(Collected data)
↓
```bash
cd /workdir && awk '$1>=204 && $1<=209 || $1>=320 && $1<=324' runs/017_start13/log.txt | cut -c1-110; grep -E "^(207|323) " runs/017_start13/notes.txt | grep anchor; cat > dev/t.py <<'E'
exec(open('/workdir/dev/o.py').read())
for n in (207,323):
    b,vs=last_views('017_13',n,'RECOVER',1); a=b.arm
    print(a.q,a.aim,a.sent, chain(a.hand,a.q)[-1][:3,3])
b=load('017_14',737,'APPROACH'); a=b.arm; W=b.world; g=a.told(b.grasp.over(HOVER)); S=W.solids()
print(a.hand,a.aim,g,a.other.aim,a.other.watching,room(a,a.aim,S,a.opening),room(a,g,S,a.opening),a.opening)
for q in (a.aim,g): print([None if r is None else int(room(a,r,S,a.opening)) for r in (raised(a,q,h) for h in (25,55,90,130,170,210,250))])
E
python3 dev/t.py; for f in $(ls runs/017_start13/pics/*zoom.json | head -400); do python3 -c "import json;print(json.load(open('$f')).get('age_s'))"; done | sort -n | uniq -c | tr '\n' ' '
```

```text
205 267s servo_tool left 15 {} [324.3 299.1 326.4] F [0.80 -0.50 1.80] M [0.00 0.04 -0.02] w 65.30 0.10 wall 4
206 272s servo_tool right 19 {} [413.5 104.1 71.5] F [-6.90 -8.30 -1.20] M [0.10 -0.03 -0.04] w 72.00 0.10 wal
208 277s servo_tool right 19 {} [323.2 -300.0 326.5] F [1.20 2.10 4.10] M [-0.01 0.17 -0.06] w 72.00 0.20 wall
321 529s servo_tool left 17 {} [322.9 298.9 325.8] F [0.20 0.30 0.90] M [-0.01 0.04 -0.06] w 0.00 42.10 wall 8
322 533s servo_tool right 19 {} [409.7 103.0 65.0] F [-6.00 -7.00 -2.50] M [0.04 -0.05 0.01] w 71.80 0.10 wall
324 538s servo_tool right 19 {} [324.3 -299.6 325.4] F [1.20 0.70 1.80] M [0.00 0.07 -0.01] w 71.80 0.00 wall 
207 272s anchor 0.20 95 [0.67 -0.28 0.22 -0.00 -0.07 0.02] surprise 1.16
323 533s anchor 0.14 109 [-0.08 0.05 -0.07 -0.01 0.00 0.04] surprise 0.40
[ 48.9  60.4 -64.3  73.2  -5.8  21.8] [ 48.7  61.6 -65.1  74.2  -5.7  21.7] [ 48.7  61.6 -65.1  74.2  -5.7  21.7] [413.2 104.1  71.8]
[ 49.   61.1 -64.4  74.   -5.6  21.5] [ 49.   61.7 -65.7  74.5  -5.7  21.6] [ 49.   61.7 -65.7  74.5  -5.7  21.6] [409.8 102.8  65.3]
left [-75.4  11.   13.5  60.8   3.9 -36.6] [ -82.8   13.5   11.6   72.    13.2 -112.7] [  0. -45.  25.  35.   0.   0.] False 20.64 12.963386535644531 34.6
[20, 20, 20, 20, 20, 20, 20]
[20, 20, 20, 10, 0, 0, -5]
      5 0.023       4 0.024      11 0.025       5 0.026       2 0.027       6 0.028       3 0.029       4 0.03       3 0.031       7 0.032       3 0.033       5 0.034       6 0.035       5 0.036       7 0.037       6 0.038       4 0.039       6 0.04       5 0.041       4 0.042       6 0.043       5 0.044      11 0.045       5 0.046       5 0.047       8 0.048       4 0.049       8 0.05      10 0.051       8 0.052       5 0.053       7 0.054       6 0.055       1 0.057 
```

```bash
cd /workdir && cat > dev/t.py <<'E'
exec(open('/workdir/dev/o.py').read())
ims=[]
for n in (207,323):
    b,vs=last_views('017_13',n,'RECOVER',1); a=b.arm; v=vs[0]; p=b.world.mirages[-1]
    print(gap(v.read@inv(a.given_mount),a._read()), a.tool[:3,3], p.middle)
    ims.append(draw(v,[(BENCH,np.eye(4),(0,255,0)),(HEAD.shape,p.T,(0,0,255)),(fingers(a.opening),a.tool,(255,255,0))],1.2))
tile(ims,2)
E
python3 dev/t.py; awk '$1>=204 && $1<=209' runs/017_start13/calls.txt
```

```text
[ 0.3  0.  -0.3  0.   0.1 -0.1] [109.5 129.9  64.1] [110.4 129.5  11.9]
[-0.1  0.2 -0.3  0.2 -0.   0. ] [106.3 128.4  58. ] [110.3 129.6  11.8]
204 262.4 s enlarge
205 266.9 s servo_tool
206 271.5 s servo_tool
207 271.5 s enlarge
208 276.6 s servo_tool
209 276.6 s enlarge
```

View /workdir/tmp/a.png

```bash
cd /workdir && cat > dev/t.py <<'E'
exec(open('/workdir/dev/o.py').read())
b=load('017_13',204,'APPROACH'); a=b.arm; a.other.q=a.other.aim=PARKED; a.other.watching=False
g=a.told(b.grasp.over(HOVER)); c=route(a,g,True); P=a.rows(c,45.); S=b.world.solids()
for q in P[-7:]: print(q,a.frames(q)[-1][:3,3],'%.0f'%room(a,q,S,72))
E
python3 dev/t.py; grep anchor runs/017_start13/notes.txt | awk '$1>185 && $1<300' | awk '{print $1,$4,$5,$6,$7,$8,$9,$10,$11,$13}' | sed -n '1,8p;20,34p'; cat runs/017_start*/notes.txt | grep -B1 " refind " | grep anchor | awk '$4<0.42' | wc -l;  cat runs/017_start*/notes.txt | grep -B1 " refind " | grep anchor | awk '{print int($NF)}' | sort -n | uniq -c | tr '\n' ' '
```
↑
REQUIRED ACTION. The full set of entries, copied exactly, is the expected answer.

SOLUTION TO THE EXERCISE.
```bash
cd /workdir && awk '$1>=204 && $1<=209 || $1>=320 && $1<=324' runs/017_start13/log.txt | cut -c1-110; grep -E "^(207|323) " runs/017_start13/notes.txt | grep anchor; cat > dev/t.py <<'E'
exec(open('/workdir/dev/o.py').read())
for n in (207,323):
    b,vs=last_views('017_13',n,'RECOVER',1); a=b.arm
    print(a.q,a.aim,a.sent, chain(a.hand,a.q)[-1][:3,3])
b=load('017_14',737,'APPROACH'); a=b.arm; W=b.world; g=a.told(b.grasp.over(HOVER)); S=W.solids()
print(a.hand,a.aim,g,a.other.aim,a.other.watching,room(a,a.aim,S,a.opening),room(a,g,S,a.opening),a.opening)
for q in (a.aim,g): print([None if r is None else int(room(a,r,S,a.opening)) for r in (raised(a,q,h) for h in (25,55,90,130,170,210,250))])
E
python3 dev/t.py; for f in $(ls runs/017_start13/pics/*zoom.json | head -400); do python3 -c "import json;print(json.load(open('$f')).get('age_s'))"; done | sort -n | uniq -c | tr '\n' ' '
```

```text
205 267s servo_tool left 15 {} [324.3 299.1 326.4] F [0.80 -0.50 1.80] M [0.00 0.04 -0.02] w 65.30 0.10 wall 4
206 272s servo_tool right 19 {} [413.5 104.1 71.5] F [-6.90 -8.30 -1.20] M [0.10 -0.03 -0.04] w 72.00 0.10 wal
208 277s servo_tool right 19 {} [323.2 -300.0 326.5] F [1.20 2.10 4.10] M [-0.01 0.17 -0.06] w 72.00 0.20 wall
321 529s servo_tool left 17 {} [322.9 298.9 325.8] F [0.20 0.30 0.90] M [-0.01 0.04 -0.06] w 0.00 42.10 wall 8
322 533s servo_tool right 19 {} [409.7 103.0 65.0] F [-6.00 -7.00 -2.50] M [0.04 -0.05 0.01] w 71.80 0.10 wall
324 538s servo_tool right 19 {} [324.3 -299.6 325.4] F [1.20 0.70 1.80] M [0.00 0.07 -0.01] w 71.80 0.00 wall 
207 272s anchor 0.20 95 [0.67 -0.28 0.22 -0.00 -0.07 0.02] surprise 1.16
323 533s anchor 0.14 109 [-0.08 0.05 -0.07 -0.01 0.00 0.04] surprise 0.40
[ 48.9  60.4 -64.3  73.2  -5.8  21.8] [ 48.7  61.6 -65.1  74.2  -5.7  21.7] [ 48.7  61.6 -65.1  74.2  -5.7  21.7] [413.2 104.1  71.8]
[ 49.   61.1 -64.4  74.   -5.6  21.5] [ 49.   61.7 -65.7  74.5  -5.7  21.6] [ 49.   61.7 -65.7  74.5  -5.7  21.6] [409.8 102.8  65.3]
left [-75.4  11.   13.5  60.8   3.9 -36.6] [ -82.8   13.5   11.6   72.    13.2 -112.7] [  0. -45.  25.  35.   0.   0.] False 20.64 12.963386535644531 34.6
[20, 20, 20, 20, 20, 20, 20]
[20, 20, 20, 10, 0, 0, -5]
      5 0.023       4 0.024      11 0.025       5 0.026       2 0.027       6 0.028       3 0.029       4 0.03       3 0.031       7 0.032       3 0.033       5 0.034       6 0.035       5 0.036       7 0.037       6 0.038       4 0.039       6 0.04       5 0.041       4 0.042       6 0.043       5 0.044      11 0.045       5 0.046       5 0.047       8 0.048       4 0.049       8 0.05      10 0.051       8 0.052       5 0.053       7 0.054       6 0.055       1 0.057 
```

```bash
cd /workdir && cat > dev/t.py <<'E'
exec(open('/workdir/dev/o.py').read())
ims=[]
for n in (207,323):
    b,vs=last_views('017_13',n,'RECOVER',1); a=b.arm; v=vs[0]; p=b.world.mirages[-1]
    print(gap(v.read@inv(a.given_mount),a._read()), a.tool[:3,3], p.middle)
    ims.append(draw(v,[(BENCH,np.eye(4),(0,255,0)),(HEAD.shape,p.T,(0,0,255)),(fingers(a.opening),a.tool,(255,255,0))],1.2))
tile(ims,2)
E
python3 dev/t.py; awk '$1>=204 && $1<=209' runs/017_start13/calls.txt
```

```text
[ 0.3  0.  -0.3  0.   0.1 -0.1] [109.5 129.9  64.1] [110.4 129.5  11.9]
[-0.1  0.2 -0.3  0.2 -0.   0. ] [106.3 128.4  58. ] [110.3 129.6  11.8]
204 262.4 s enlarge
205 266.9 s servo_tool
206 271.5 s servo_tool
207 271.5 s enlarge
208 276.6 s servo_tool
209 276.6 s enlarge
```

View /workdir/tmp/a.png

```bash
cd /workdir && cat > dev/t.py <<'E'
exec(open('/workdir/dev/o.py').read())
b=load('017_13',204,'APPROACH'); a=b.arm; a.other.q=a.other.aim=PARKED; a.other.watching=False
g=a.told(b.grasp.over(HOVER)); c=route(a,g,True); P=a.rows(c,45.); S=b.world.solids()
for q in P[-7:]: print(q,a.frames(q)[-1][:3,3],'%.0f'%room(a,q,S,72))
E
python3 dev/t.py; grep anchor runs/017_start13/notes.txt | awk '$1>185 && $1<300' | awk '{print $1,$4,$5,$6,$7,$8,$9,$10,$11,$13}' | sed -n '1,8p;20,34p'; cat runs/017_start*/notes.txt | grep -B1 " refind " | grep anchor | awk '$4<0.42' | wc -l;  cat runs/017_start*/notes.txt | grep -B1 " refind " | grep anchor | awk '{print int($NF)}' | sort -n | uniq -c | tr '\n' ' '
```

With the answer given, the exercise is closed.